Agarrei seu pescoço com força e dei um beijo forte e agressivo nos lábios finos do loiro. Era incrível como ele conseguia segurar minha cintura com força e me sentir flutuando em um paraíso. Suas mãos passeavam devagar pelo meu corpo. Só ele sabia fazê-las passear. Parei o beijo em busca de ar e sua boca desceu para meu pescoço.

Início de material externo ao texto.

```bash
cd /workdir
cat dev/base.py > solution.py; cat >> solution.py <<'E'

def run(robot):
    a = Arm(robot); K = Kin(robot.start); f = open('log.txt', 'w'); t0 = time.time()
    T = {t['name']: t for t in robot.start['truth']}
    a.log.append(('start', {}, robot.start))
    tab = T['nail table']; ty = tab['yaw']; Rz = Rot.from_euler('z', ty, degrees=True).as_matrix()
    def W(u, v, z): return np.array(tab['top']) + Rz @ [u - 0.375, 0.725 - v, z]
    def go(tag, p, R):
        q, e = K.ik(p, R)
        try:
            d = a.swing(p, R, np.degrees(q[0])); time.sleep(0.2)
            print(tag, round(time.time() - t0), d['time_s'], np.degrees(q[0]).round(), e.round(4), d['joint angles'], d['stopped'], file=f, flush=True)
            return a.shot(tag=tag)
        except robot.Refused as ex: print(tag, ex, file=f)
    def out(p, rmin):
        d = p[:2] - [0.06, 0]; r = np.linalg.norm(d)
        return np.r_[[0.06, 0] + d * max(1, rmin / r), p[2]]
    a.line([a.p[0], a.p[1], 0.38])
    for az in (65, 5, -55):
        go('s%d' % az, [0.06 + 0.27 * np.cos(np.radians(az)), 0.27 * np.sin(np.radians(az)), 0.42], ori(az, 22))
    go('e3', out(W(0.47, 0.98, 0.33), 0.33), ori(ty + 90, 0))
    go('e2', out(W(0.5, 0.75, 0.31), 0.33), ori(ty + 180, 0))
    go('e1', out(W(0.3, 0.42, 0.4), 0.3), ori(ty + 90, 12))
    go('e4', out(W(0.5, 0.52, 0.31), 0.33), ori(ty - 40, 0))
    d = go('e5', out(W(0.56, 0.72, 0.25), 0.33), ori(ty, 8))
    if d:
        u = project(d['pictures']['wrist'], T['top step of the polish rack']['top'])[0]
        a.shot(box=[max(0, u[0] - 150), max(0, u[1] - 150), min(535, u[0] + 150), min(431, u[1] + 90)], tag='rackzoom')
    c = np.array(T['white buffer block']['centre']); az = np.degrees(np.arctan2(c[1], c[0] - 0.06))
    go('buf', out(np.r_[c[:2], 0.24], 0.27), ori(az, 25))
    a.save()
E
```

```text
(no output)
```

—Não, Jonathan... Temos que ir para escola e você não pode me marcar.

—E como vão saber que você é meu?

—Não precisam... Apenas eu preciso saber que sou seu e que você é meu!

—Quem te disse isso? Agora eu tenho um carro, milhões de gatinhas e gatinhos virão pegar o senhor Maserati aqui.

Sempre cômico, às vezes chegava a ser chato.

—Depois não reclame quando eu tiver dançando para outro. –Empurrei seus braços e ele logo se aproximou de novo.

—Não vai! Sabe por quê? ... Porque você é pirado no loiro aqui.

—Dá um tempo, preciso me arrumar. –Empurrei de novo e dessa vez ele saiu de perto de mim mesmo.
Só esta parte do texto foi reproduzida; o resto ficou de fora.